Clay Seal provides a control plane designed for AI agents, focusing on action-by-action permission checks and attested identity. The platform addresses the limitations of static permissions, where agents are typically granted broad access for an entire session, by instead verifying each action as it occurs and keeping a signed record of all activity. If an agent attempts an unauthorized action, subsequent actions can be blocked, ensuring tighter operational control and traceability.
The system is composed of three independent components: clayseal-capabilities, clayseal-identity, and clayseal-receipts. With clayseal-identity, an agent must prove its runtime environment before receiving credentials. These credentials are short-lived and tied to a unique key held by the agent, reducing the risk associated with stolen tokens. Each action an agent takes is linked to both the program executing it and the owner, with the origin of the action attested by where the code is running. This approach means that simply possessing a credential is insufficient for access—attestation is required for every action.
Clayseal-capabilities issues single-use tokens for specific actions, which are invalidated if any details change, if they are presented more than once, or if the signing key is untrusted or revoked.
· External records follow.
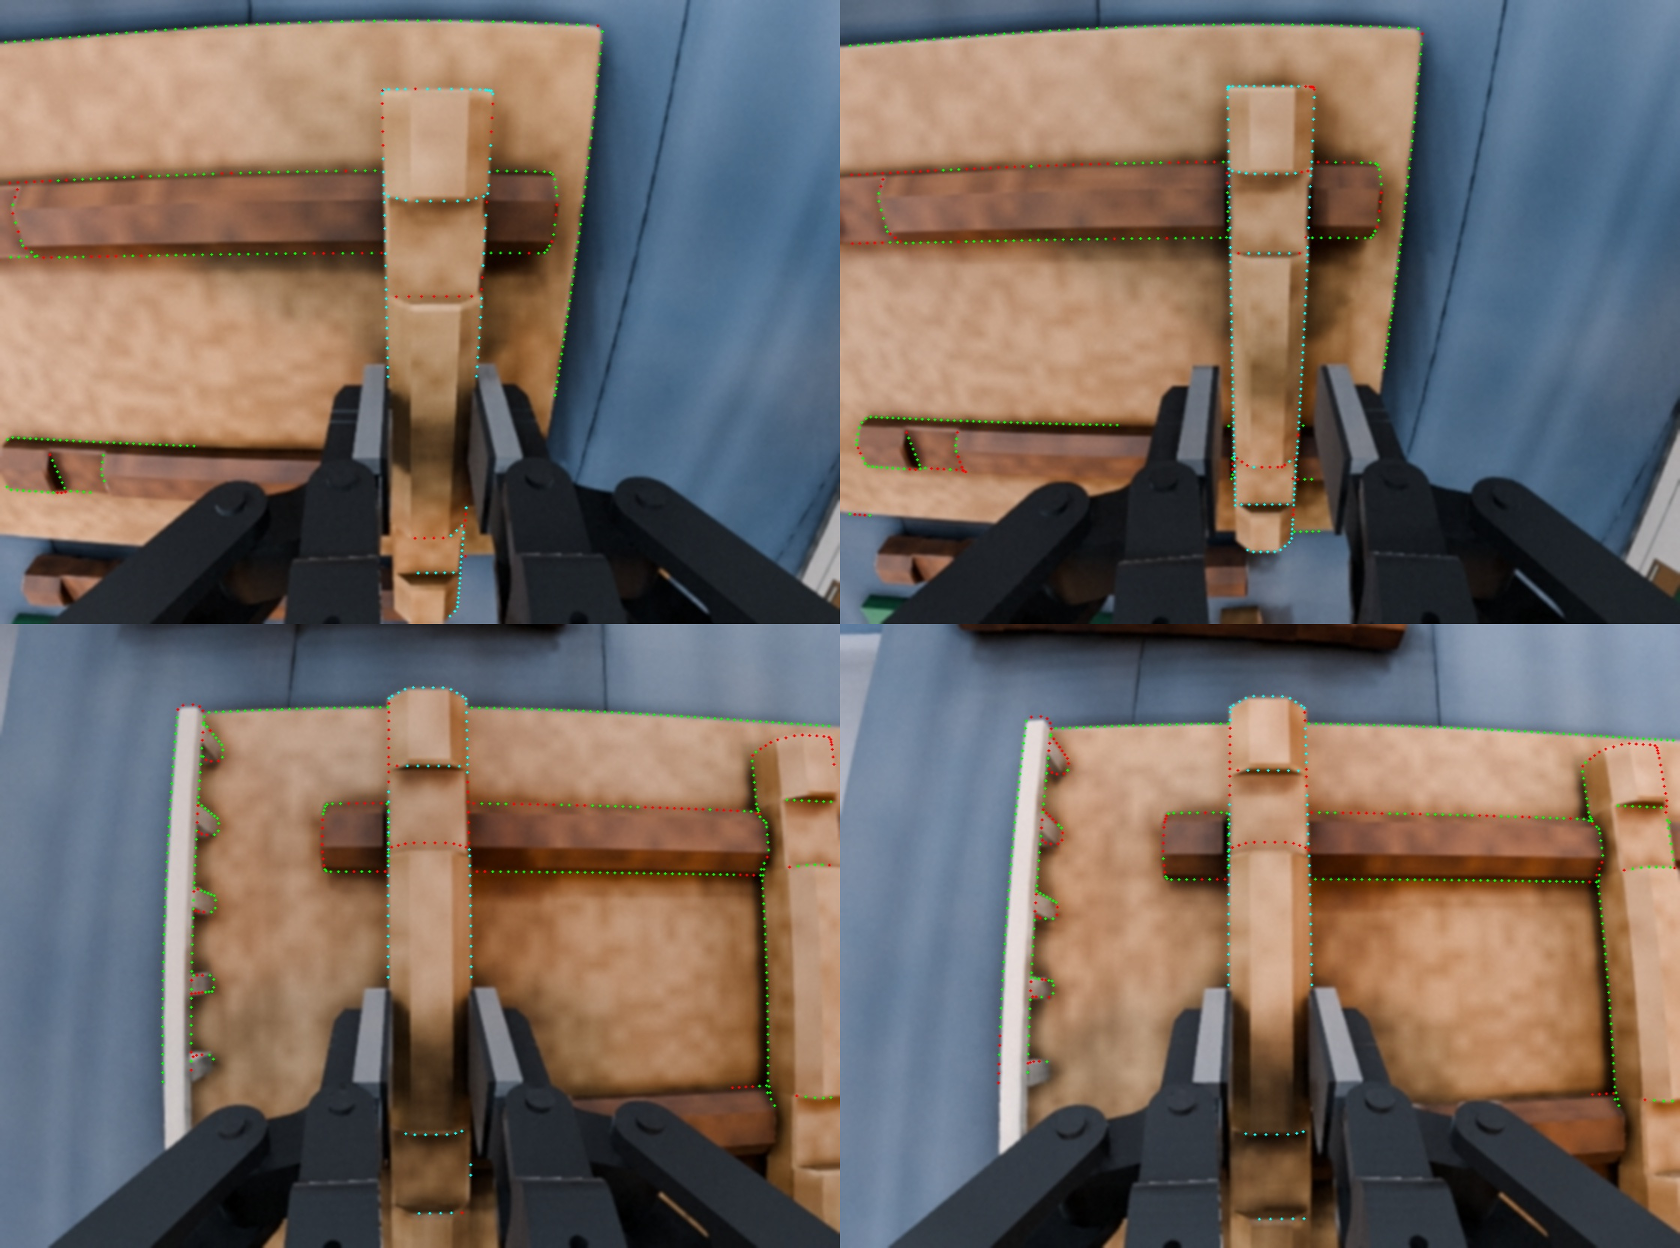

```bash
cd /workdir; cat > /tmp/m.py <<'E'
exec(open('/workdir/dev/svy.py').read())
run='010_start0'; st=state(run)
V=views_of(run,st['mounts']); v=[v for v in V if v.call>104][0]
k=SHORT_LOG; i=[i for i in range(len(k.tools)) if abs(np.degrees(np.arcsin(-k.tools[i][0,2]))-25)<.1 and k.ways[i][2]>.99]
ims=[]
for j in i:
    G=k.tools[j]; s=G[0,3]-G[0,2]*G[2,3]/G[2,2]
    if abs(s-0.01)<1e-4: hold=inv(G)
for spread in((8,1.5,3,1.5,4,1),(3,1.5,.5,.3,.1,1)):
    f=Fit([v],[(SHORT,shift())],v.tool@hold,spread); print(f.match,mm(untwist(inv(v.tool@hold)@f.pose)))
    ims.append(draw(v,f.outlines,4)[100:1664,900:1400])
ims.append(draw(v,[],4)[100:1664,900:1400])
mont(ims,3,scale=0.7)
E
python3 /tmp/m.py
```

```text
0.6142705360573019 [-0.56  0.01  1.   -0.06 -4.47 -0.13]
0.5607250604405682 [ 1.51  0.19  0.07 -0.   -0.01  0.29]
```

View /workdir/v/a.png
The clayseal-receipts component saves every action and blocked attempt as a signed, verifiable record, which can be audited independently by customers or third parties. These records are cryptographically linked, making tampering detectable.
The platform is built on open standards such as SPIFFE/SVID, Biscuit tokens, Ed25519, RFC 6962 Merkle proofs, SCITT, C2SP, tlog-tiles, OIDC, and AWS Nitro attestation. This standards-based approach allows for independent verification of receipts and audit trails. Clay Seal is positioned for organizations deploying AI agents that interact with sensitive systems, including financial operations, code deployments, customer data, internal operations, and cloud infrastructure.
clayseal-identity sits in PulseGate's Frameworks & SDKs category. It focuses on managing agent identity and capability tokens in Python applications. It is built as an open-source project for python developers building agent-based systems. clayseal-identity is open source under the MIT license. clayseal-identity is available on the web and the command line.
clayseal-identity first shipped in 2026. PulseGate's similarity index finds few close equivalents — clayseal-identity occupies a relatively distinct niche. Key capabilities include agent identity, capability tokens, and MIT license.